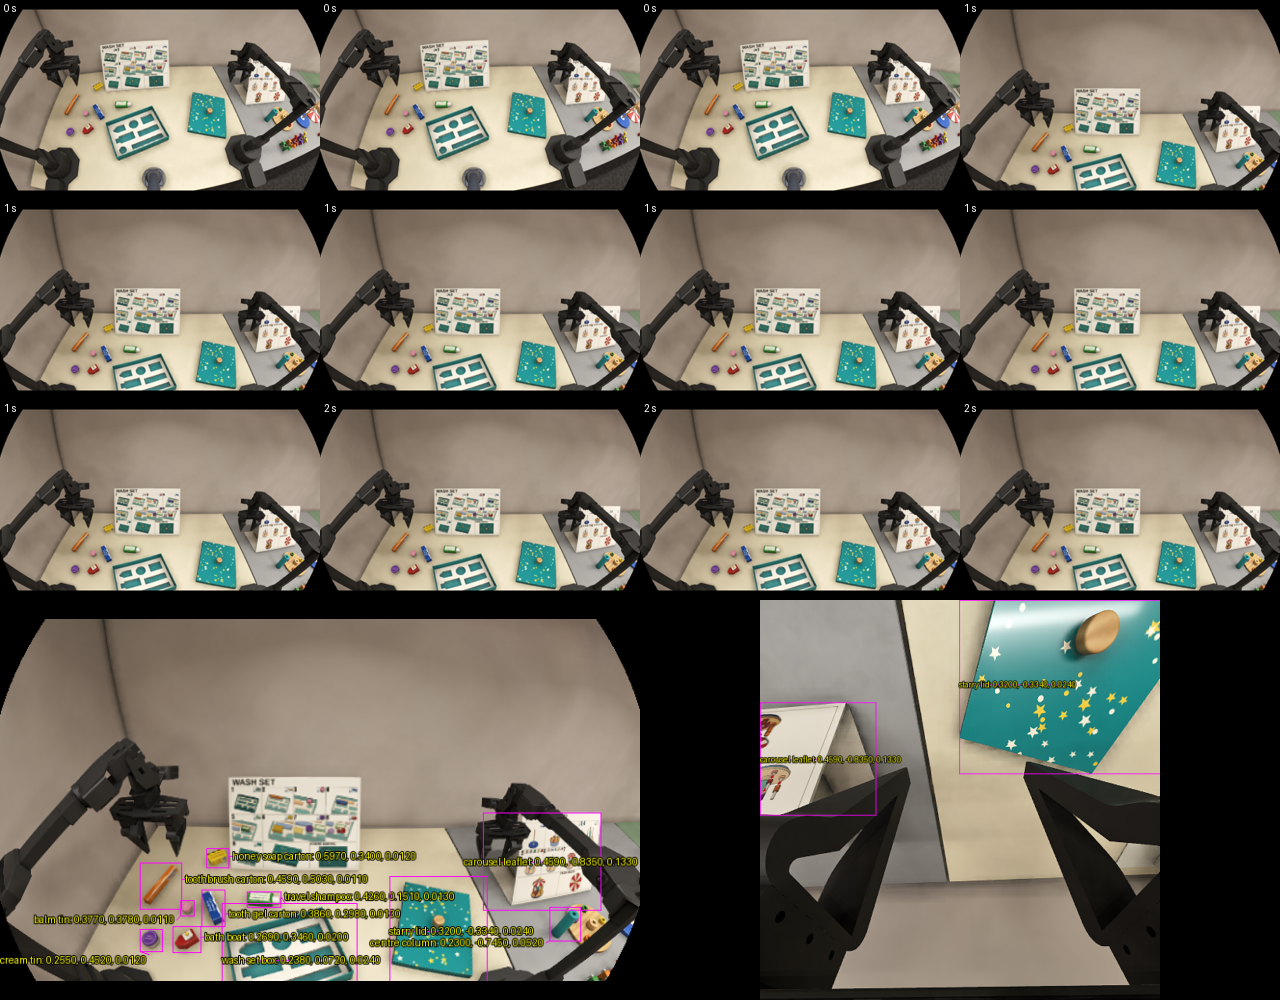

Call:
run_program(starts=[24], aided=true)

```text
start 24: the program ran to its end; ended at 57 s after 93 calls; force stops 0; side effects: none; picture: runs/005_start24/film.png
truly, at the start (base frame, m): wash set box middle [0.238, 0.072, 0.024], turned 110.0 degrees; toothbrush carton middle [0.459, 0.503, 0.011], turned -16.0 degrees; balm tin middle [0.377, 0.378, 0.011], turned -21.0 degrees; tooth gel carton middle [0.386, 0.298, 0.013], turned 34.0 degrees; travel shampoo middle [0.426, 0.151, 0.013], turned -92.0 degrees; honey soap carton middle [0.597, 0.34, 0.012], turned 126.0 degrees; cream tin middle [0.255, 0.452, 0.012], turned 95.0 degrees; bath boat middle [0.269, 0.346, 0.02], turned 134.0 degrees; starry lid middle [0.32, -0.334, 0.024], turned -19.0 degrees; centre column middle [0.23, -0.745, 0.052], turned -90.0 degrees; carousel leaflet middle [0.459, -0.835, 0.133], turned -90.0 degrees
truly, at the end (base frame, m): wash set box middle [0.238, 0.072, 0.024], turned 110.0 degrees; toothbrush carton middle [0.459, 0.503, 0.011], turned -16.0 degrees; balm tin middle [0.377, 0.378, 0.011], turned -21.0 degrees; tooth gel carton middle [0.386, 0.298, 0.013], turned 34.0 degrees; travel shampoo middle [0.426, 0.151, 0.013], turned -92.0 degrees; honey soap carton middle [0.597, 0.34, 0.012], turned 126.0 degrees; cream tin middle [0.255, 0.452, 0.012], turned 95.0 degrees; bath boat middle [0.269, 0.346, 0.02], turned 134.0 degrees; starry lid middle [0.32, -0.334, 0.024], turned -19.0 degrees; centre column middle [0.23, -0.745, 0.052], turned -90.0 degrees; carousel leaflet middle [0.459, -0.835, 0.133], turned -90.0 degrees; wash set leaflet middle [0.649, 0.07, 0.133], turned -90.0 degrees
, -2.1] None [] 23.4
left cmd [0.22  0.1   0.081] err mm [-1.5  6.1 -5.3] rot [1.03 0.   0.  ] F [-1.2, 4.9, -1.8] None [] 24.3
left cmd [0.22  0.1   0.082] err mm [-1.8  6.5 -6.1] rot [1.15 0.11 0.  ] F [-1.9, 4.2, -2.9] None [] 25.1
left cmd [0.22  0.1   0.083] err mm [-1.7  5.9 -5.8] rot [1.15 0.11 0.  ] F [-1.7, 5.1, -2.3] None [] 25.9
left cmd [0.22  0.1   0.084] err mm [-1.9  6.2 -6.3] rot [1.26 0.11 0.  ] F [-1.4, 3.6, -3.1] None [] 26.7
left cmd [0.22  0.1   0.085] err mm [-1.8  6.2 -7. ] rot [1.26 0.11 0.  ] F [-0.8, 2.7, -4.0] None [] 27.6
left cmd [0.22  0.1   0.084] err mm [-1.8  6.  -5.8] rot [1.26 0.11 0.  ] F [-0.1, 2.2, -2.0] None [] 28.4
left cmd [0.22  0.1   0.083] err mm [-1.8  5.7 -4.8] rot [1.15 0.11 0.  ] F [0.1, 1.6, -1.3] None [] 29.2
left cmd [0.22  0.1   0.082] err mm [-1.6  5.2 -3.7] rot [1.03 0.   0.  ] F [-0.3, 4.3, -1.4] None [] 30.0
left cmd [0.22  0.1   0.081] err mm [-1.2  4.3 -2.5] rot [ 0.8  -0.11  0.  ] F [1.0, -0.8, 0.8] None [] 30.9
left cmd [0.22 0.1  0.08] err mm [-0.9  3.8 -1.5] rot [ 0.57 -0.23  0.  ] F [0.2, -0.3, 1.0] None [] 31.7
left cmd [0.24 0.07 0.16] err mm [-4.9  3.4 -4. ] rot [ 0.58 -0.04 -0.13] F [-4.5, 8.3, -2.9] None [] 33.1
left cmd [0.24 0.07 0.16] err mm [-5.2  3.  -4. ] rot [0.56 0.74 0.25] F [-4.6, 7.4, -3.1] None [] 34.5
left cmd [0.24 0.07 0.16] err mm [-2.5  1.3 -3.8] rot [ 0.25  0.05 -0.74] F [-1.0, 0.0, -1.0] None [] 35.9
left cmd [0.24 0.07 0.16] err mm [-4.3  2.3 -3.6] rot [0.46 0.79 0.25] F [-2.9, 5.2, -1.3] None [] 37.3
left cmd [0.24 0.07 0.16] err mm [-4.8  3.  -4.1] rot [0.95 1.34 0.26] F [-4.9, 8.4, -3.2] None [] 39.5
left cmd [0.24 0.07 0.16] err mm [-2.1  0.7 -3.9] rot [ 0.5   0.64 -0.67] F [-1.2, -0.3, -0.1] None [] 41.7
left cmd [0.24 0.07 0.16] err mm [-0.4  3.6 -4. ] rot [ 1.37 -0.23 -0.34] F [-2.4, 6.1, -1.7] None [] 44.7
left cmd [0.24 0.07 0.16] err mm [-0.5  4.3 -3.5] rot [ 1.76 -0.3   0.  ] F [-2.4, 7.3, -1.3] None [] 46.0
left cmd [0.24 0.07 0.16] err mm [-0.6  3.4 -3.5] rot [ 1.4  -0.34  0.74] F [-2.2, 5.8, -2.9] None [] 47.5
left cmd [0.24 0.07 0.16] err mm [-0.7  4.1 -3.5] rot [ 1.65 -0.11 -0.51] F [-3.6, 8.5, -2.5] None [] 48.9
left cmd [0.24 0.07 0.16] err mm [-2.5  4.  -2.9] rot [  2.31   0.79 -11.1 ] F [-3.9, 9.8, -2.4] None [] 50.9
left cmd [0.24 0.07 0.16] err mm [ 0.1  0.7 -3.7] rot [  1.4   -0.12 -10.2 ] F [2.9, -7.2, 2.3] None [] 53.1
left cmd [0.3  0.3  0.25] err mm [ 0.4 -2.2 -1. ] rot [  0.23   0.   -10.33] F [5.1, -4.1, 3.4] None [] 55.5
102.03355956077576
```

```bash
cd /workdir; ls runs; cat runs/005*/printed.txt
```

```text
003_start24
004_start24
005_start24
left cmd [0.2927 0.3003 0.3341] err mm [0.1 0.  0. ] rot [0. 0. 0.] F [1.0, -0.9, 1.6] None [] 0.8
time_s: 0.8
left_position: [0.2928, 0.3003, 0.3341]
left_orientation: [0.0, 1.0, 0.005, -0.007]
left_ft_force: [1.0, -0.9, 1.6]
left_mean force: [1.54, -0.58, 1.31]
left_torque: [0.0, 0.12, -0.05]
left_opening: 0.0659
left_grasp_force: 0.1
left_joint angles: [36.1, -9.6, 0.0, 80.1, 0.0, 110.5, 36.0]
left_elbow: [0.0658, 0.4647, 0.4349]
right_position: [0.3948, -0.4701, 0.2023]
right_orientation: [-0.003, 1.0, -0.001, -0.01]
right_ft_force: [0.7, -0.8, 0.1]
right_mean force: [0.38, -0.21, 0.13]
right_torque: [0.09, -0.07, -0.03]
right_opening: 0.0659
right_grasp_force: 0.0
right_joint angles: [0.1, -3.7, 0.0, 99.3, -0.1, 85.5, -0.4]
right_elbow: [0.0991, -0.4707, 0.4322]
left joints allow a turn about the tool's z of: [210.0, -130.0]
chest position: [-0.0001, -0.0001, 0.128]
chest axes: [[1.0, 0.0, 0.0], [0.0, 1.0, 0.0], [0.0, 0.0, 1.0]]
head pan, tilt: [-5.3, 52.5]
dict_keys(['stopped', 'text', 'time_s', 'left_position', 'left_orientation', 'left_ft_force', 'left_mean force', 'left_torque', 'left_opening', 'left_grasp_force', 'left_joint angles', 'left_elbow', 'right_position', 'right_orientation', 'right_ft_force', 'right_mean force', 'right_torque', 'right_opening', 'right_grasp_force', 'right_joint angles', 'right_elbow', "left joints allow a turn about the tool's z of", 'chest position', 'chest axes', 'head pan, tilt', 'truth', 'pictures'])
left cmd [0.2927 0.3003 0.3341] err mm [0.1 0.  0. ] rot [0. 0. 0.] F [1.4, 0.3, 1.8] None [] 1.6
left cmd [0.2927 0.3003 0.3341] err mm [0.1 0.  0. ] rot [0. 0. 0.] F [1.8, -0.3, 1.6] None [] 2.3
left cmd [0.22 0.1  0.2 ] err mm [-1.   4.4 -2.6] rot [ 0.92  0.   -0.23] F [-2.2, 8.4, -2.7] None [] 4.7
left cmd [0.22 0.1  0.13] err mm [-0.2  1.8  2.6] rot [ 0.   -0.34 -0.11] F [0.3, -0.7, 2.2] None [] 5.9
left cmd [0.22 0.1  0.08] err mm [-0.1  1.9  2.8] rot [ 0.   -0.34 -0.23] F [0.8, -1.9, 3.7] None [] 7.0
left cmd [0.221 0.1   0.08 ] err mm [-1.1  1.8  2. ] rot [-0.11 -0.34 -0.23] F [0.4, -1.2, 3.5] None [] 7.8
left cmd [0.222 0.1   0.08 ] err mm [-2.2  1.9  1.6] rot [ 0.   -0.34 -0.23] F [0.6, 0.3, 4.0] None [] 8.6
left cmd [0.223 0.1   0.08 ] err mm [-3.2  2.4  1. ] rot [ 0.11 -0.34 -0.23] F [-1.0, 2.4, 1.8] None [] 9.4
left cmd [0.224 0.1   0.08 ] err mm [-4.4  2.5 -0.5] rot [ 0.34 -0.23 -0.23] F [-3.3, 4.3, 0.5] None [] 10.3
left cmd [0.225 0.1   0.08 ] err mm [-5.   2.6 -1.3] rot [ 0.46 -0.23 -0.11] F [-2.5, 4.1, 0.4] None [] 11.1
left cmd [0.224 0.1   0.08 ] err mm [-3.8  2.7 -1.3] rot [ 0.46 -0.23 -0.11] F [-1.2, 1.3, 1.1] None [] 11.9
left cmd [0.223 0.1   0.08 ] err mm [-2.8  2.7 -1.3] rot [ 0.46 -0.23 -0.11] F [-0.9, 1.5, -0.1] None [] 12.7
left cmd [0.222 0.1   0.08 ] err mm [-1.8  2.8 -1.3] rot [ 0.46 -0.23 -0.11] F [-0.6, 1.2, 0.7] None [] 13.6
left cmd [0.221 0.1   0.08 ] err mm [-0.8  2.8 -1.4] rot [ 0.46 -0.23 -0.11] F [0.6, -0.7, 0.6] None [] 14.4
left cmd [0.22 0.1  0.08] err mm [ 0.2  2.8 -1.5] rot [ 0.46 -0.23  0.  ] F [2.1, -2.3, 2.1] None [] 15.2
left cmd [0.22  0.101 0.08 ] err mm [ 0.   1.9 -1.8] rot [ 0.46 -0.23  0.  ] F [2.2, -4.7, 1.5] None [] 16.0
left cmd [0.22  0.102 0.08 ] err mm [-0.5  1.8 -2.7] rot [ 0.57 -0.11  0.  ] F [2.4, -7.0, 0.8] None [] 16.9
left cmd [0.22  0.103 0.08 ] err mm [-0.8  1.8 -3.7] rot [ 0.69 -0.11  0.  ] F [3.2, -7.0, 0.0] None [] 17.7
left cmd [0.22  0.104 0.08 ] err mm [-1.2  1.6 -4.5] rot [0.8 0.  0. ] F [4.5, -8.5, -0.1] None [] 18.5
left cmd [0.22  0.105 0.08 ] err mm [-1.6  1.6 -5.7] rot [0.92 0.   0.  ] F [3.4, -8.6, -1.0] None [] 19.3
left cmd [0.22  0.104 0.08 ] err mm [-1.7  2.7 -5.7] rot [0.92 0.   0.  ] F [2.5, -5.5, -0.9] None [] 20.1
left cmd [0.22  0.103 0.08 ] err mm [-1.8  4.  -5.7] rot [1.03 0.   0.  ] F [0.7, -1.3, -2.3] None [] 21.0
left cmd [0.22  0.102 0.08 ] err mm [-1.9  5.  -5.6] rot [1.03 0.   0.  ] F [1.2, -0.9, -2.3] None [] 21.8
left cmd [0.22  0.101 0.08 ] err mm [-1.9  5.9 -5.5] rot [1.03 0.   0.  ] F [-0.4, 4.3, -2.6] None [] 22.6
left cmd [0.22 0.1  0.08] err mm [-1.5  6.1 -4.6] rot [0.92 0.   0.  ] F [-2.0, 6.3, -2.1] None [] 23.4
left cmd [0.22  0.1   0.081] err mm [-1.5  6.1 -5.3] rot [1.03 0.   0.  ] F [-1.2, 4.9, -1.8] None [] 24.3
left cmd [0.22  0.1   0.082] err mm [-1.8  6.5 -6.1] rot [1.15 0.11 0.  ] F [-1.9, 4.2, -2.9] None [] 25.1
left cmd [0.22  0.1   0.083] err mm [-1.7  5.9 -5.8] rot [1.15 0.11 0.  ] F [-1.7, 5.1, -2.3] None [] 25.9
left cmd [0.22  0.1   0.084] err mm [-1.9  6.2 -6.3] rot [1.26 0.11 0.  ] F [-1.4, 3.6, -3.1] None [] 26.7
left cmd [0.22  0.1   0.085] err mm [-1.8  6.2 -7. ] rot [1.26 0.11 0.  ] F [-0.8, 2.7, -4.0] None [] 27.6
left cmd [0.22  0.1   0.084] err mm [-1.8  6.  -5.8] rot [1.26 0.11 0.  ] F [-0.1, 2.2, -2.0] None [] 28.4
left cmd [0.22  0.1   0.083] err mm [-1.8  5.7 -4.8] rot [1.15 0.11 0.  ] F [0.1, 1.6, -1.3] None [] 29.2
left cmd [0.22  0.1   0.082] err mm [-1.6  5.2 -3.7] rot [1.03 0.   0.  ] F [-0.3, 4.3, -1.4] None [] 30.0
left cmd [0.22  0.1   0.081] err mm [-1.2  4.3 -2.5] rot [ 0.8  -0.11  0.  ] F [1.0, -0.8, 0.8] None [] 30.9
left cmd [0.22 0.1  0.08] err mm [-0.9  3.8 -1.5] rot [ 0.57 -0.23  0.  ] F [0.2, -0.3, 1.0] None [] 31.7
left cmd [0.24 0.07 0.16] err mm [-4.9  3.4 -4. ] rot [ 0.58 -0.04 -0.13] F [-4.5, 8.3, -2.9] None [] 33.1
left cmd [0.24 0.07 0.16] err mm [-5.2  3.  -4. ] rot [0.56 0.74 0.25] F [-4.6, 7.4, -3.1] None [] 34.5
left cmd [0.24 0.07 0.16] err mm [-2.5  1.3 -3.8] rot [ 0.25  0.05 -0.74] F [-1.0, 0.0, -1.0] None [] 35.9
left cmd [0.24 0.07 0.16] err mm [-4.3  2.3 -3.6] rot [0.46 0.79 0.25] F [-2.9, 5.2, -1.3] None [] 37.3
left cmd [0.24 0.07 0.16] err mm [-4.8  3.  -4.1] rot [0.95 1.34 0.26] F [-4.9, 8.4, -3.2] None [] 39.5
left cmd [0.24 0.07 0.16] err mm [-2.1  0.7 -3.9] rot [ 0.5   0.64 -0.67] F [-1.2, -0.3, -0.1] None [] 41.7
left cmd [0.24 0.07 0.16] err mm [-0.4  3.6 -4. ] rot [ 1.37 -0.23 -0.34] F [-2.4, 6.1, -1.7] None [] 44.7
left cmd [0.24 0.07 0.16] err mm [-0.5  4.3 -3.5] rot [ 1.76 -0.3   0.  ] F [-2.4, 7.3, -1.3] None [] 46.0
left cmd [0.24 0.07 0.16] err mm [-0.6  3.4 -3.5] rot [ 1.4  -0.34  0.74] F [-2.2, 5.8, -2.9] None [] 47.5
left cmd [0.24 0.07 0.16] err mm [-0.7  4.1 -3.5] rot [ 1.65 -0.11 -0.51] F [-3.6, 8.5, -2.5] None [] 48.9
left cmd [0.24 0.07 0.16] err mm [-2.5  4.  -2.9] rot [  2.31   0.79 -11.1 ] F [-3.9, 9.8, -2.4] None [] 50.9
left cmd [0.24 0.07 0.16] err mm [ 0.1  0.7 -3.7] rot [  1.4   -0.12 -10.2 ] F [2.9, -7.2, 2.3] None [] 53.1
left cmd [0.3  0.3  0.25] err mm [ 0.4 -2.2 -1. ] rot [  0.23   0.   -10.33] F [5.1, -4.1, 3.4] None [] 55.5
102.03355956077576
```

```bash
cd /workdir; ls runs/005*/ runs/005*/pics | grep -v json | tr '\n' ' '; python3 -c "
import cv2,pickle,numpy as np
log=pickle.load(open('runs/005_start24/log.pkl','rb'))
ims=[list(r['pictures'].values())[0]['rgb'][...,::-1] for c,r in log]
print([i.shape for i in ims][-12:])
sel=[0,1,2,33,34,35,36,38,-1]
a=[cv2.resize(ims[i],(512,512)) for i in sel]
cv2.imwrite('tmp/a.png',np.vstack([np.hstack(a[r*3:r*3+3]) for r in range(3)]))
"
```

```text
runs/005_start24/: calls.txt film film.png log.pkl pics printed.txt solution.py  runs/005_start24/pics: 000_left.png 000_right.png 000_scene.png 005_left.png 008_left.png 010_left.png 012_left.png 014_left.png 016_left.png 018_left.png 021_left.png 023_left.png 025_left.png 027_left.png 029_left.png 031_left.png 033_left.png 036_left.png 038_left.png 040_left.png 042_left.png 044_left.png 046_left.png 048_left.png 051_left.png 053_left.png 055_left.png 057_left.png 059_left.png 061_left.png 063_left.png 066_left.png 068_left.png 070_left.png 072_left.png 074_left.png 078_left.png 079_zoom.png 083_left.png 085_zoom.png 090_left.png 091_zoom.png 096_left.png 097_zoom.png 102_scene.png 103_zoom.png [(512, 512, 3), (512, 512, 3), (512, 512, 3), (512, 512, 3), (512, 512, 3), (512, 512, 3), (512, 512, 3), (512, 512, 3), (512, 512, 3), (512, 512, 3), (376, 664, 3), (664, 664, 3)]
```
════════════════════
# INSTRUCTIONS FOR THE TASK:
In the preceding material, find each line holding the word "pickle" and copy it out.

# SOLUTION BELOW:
import cv2,pickle,numpy as np
log=pickle.load(open('runs/005_start24/log.pkl','rb'))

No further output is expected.